According to this Spiegel article, various high-profile German economists are asking the government to force banks to accept government equity participations.
The strange bit: They don't say which banks. Right now, the only major banks without government involvement are Deutsche Bank and HypoVereinsbank. And currently, those two banks appear to fulfill the solvency requirements. So on what grounds would Berlin be allowed to force a partial nationalization on them?
But it gets even better:
The reaons for the partial nationalisation are stated as follows:
Der Bund hätte zudem Einfluss auf die Geschäftspolitik und könne die Institute zur Kreditvergabe zwingen. Außerdem könne die Regierung die Banken von einer Rückkehr zu ihren früheren gefährlichen Geschäftspraktiken abhalten.
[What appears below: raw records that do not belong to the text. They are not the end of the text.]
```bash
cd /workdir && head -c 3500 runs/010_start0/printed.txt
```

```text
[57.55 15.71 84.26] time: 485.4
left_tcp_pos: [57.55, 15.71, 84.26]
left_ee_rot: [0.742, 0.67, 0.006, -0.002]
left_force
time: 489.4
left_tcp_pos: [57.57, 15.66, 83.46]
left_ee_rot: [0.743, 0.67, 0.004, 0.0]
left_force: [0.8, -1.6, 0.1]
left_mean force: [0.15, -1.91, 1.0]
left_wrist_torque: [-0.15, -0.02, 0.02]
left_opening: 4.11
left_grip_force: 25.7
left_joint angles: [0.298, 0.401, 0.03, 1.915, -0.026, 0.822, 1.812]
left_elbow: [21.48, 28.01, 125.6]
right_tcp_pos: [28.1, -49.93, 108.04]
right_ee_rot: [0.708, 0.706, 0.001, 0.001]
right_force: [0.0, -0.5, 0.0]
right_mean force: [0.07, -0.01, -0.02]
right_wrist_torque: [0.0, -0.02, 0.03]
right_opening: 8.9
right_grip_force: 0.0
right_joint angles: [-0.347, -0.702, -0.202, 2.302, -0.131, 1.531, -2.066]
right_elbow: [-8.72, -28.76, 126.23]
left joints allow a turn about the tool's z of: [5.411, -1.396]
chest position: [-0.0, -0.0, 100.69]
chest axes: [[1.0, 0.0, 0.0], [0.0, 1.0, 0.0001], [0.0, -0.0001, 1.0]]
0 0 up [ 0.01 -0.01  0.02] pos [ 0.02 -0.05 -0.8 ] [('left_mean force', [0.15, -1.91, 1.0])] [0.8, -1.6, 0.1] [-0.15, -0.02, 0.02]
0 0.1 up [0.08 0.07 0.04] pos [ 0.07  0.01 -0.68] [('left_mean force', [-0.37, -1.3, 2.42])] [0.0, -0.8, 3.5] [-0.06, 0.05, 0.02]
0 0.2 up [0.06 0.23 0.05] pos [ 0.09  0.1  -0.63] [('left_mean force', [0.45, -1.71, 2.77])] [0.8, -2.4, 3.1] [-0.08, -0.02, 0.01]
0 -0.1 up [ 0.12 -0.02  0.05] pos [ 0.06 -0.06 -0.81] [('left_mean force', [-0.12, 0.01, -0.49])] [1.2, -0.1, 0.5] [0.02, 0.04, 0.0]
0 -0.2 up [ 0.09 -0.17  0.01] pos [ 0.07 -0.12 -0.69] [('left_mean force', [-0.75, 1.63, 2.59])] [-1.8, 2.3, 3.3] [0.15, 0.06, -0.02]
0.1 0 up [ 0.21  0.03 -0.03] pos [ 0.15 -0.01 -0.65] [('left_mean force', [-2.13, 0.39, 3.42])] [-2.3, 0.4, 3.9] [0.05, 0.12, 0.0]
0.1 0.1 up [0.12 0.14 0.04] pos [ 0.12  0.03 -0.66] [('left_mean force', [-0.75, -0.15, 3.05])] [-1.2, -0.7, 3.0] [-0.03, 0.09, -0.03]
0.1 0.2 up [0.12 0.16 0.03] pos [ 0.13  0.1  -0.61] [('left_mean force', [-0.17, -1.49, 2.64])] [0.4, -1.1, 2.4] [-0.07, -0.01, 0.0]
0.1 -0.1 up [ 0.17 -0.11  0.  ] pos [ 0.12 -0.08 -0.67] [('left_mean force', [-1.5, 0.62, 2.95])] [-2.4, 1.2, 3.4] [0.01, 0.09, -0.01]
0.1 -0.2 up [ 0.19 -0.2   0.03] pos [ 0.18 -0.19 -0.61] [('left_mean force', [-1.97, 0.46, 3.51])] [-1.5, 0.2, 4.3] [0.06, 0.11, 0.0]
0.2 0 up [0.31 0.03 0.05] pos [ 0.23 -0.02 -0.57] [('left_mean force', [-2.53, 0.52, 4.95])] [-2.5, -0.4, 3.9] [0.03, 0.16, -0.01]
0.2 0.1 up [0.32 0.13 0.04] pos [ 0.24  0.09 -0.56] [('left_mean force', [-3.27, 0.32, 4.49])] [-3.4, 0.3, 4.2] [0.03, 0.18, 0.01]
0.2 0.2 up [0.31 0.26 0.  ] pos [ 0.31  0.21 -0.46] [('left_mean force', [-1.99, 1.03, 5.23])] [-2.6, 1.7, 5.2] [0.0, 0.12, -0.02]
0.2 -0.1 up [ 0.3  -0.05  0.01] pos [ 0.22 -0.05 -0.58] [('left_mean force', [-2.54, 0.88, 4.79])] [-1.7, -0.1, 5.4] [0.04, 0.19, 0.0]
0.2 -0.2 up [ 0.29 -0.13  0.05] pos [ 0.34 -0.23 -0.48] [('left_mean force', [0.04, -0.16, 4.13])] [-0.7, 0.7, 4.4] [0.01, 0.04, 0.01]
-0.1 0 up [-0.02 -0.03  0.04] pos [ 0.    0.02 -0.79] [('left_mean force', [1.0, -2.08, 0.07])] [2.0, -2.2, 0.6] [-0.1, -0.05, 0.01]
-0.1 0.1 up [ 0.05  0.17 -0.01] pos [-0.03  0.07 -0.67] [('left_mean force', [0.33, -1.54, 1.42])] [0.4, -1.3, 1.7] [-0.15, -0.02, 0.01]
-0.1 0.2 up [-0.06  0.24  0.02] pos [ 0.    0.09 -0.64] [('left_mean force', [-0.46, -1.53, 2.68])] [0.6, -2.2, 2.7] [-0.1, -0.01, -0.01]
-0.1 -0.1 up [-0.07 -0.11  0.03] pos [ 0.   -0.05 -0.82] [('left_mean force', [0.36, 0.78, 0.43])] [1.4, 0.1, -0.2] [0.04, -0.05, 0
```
On one hand, the banks should be forced to lend more. On the other hand, the government can make sure that the banks will not return to "dangerous practices of earlier times". Right. State-owned banks do a much better job of avoiding "dangerous practices", as evidenced by the great shape of the Landesbanken. And of course being forced to lower lending standards in recessionary times does not constitute "dangerous practices".
(As posted many times already, I am not against nationalising banks that do not have an appropriate level of capital. But only to avoid setting the wrong incentives. Certainly not to force them to lend more or to institute superior risk management practices.)